The Firearms Research Center (FRC), housed in the University of Wyoming College of Law, has officially launched after earning faculty approval and private financial support.

The center was established to bring more voices to the firearms discussion; create a pipeline for law school graduates prepared to serve as firearms attorneys; and act as a reliable, nonpartisan resource for firearms-related information and research.

“In the United States, there is an ongoing debate over the Second Amendment, violence and the relationship our country has with firearms,” says George Mocsary, the FRC’s director and co-founder who is a professor in UW’s College of Law. “Discussions are frequently siloed, lacking cross-disciplinary work and contributions from diversified voices. By bringing together scholars from a wide range of academic disciplines and experts from other backgrounds, the Firearms Research Center will foster a broad discourse to produce meaningful change in how firearms are discussed and understood.”

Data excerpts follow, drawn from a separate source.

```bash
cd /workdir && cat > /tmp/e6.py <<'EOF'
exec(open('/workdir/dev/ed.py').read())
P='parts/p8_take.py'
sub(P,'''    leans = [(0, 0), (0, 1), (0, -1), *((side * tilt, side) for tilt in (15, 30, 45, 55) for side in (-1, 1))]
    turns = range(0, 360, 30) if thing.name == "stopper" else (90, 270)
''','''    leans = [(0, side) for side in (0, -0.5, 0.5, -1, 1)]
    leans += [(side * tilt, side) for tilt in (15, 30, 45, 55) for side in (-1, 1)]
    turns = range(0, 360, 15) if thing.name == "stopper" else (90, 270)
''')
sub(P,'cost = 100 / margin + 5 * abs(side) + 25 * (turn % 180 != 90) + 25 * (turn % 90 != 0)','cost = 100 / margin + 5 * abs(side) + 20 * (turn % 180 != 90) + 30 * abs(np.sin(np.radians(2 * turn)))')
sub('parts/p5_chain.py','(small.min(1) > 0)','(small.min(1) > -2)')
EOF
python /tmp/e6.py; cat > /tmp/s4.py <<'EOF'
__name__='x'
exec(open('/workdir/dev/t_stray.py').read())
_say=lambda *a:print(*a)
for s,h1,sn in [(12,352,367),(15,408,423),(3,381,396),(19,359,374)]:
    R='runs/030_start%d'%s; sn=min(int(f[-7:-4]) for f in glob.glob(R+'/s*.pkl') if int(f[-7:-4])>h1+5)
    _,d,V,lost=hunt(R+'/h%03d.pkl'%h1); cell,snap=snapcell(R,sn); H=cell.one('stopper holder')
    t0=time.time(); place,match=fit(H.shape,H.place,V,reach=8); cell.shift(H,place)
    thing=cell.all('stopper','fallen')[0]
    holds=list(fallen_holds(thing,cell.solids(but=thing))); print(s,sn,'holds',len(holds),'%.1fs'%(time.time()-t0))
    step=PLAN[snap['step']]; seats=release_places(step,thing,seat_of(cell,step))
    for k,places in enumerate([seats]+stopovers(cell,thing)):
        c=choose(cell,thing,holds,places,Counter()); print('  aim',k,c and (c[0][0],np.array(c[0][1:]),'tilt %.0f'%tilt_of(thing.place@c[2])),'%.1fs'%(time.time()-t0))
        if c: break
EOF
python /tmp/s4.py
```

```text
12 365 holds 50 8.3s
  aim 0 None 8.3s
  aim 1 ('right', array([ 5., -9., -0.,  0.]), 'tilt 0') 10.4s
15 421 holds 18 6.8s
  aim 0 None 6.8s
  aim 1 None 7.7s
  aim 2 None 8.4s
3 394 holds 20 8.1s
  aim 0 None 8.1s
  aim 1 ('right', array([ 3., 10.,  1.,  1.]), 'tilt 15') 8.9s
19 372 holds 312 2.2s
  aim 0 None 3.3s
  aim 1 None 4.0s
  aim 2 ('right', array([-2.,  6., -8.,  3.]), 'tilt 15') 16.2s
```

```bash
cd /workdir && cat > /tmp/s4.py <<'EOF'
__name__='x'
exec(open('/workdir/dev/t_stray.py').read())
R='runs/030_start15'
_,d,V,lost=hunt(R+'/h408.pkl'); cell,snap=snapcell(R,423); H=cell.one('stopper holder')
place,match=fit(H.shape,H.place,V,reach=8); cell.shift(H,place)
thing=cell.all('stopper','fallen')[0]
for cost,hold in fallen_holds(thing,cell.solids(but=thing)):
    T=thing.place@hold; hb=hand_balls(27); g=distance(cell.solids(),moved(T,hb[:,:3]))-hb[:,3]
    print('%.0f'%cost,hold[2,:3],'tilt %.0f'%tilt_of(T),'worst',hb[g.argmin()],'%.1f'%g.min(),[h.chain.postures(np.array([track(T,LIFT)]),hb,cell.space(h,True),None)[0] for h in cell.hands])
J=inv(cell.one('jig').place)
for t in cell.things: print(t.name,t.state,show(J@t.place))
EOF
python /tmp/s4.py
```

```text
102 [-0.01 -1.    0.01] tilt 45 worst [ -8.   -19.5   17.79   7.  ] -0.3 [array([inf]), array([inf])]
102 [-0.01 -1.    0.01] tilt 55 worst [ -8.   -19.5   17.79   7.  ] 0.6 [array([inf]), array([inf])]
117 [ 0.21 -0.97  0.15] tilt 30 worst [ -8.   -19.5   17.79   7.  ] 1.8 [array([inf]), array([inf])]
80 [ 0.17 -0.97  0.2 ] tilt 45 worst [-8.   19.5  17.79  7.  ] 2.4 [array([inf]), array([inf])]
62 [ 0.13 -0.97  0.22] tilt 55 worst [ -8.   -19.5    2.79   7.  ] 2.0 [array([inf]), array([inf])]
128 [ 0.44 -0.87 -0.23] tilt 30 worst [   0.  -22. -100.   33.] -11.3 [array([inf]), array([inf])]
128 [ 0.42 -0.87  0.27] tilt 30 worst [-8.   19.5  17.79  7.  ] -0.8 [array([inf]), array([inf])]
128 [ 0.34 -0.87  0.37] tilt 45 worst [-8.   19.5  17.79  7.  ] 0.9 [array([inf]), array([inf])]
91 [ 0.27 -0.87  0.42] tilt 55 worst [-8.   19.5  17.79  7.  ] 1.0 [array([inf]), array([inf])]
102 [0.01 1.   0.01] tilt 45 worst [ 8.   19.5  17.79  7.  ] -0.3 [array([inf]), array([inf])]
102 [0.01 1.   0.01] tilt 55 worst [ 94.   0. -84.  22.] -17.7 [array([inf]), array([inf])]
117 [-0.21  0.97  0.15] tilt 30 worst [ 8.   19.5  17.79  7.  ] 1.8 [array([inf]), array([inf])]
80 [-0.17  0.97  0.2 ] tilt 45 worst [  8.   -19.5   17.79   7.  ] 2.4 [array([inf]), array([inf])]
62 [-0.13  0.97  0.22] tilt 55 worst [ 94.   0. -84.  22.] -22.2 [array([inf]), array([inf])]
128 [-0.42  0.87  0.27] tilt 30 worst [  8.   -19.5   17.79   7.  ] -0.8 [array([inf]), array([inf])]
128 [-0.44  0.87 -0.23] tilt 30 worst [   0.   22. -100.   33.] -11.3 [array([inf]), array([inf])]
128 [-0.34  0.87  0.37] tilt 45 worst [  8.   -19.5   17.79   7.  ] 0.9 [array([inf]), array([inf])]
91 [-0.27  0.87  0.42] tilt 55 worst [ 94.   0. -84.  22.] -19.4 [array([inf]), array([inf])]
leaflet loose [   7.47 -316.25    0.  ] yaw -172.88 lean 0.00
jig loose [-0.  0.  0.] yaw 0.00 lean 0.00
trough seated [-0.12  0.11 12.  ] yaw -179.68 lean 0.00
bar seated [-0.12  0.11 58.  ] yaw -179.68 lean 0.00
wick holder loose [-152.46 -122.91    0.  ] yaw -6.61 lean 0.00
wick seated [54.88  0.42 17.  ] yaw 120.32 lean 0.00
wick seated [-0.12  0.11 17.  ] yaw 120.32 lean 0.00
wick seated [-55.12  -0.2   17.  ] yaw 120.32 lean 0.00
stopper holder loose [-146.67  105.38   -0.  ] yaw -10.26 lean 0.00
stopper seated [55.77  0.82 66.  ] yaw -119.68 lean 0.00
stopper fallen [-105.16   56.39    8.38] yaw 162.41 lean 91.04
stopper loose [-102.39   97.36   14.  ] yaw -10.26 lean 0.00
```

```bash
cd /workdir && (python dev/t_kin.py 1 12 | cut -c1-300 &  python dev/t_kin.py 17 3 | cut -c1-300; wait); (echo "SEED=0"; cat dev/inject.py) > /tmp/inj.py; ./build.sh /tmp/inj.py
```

Back in “OSD 135: A sociologist walks into a B.A.R.”, we talked about the sociologist David Yamane’s work on guns:

Yamane is known as one of the only sociologists studying guns not as a pathology but as a culture. He described this in a lecture in 2019:

A quarter-century ago in 1995, sociologist James Wright included among his “Ten Essential Observations on Guns in America” that “gun ownership is normative, not deviant, behavior across vast swaths of the social landscape”. The idea that guns are normal and normal people use guns may seem common-sense to those of us gathered here, but it's actually a dramatic departure from the standard social scientific approaches that view guns and gun owners as deviant, and research literatures that are dominated by criminological and epidemiological studies of gun violence. This theme is so constant that the New York Times ran a headline just last week declaring, “Gun Research Is Suddenly Hot”. In fact, the story was about how research on gun violence is suddenly hot. Research on the lawful use of guns is as cold as ever.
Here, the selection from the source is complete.